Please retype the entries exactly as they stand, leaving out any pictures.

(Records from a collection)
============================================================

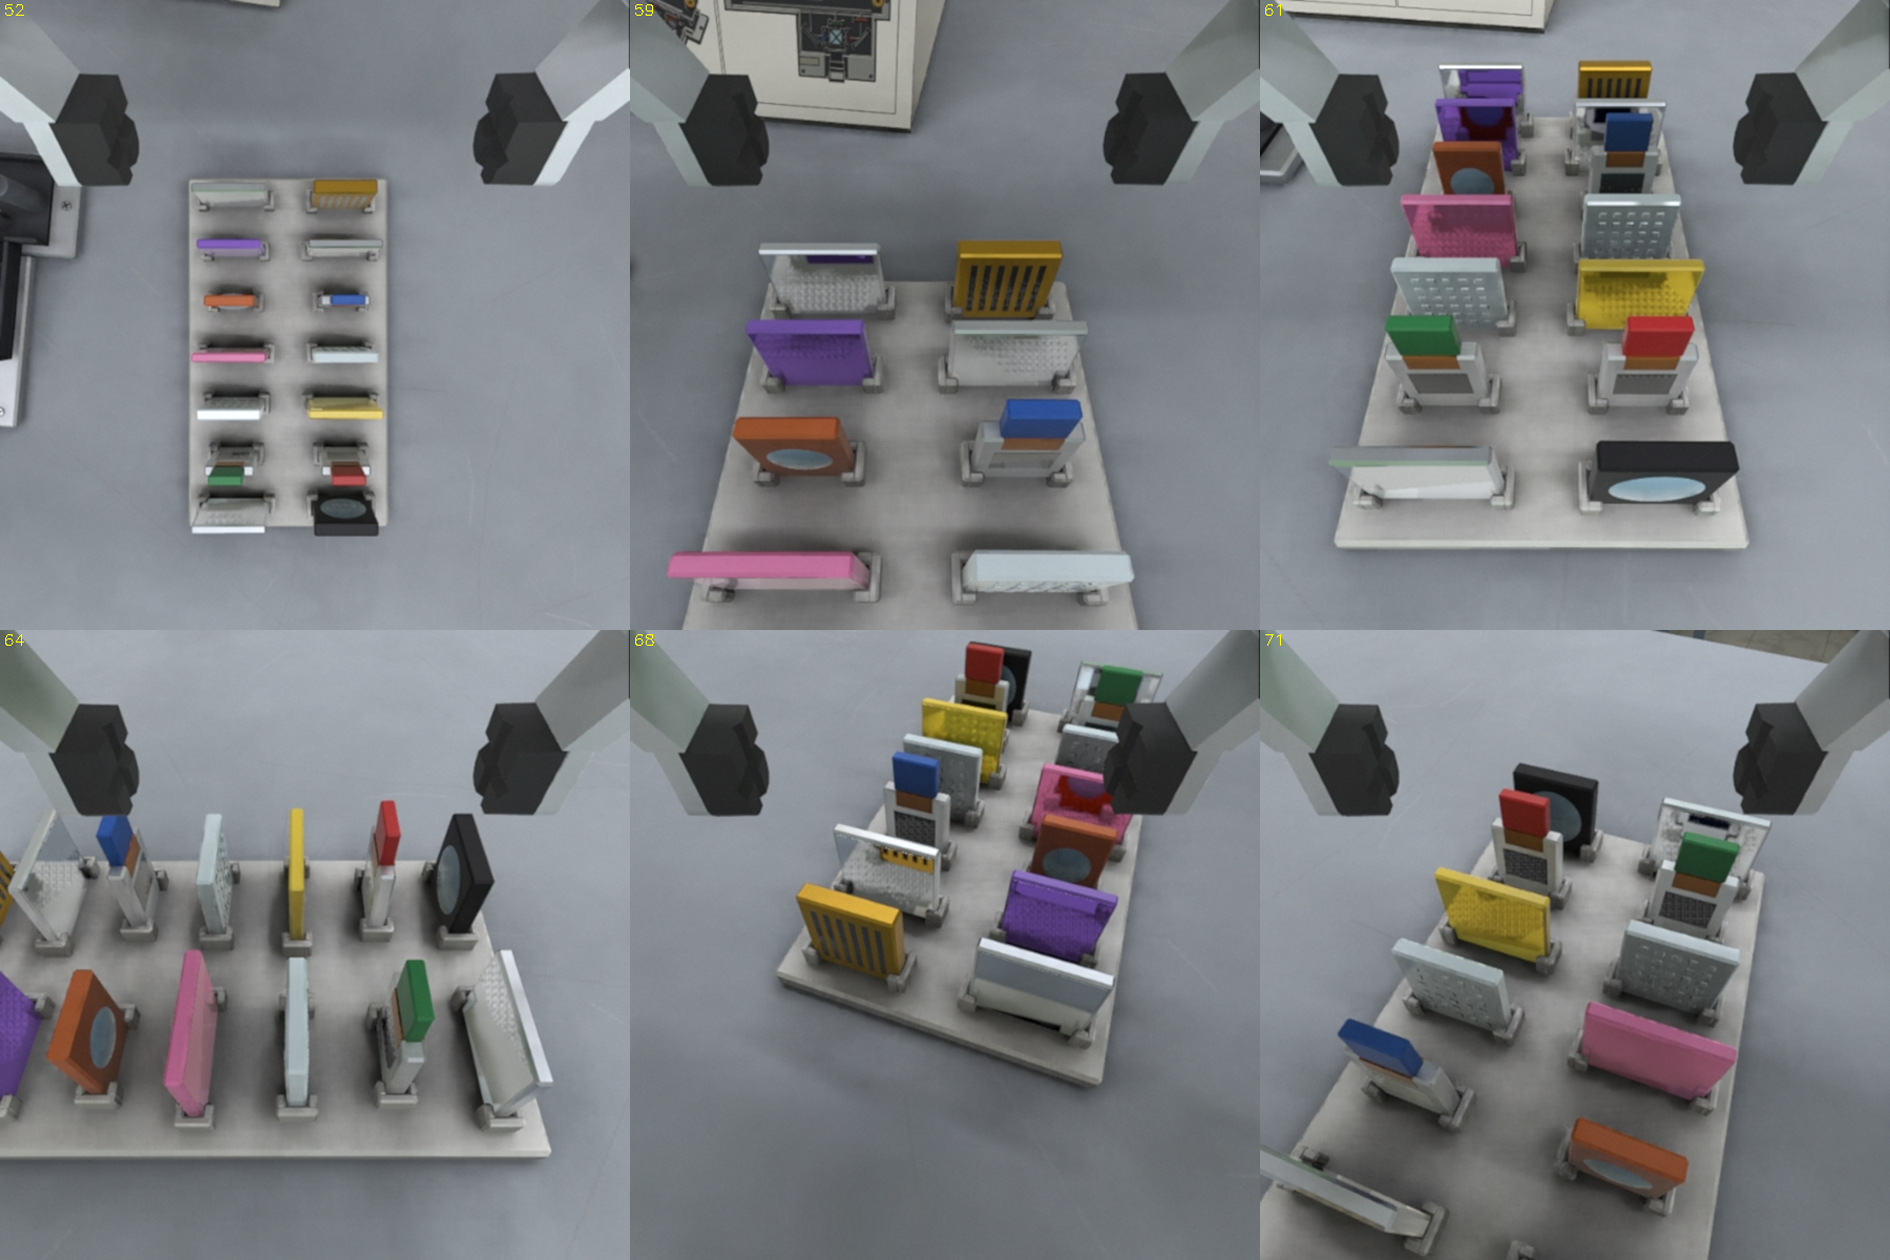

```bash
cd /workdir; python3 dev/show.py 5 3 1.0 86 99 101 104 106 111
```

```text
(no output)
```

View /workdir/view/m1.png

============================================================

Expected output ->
```bash
cd /workdir; python3 dev/show.py 5 3 1.0 86 99 101 104 106 111
```

```text
(no output)
```

View /workdir/view/m1.png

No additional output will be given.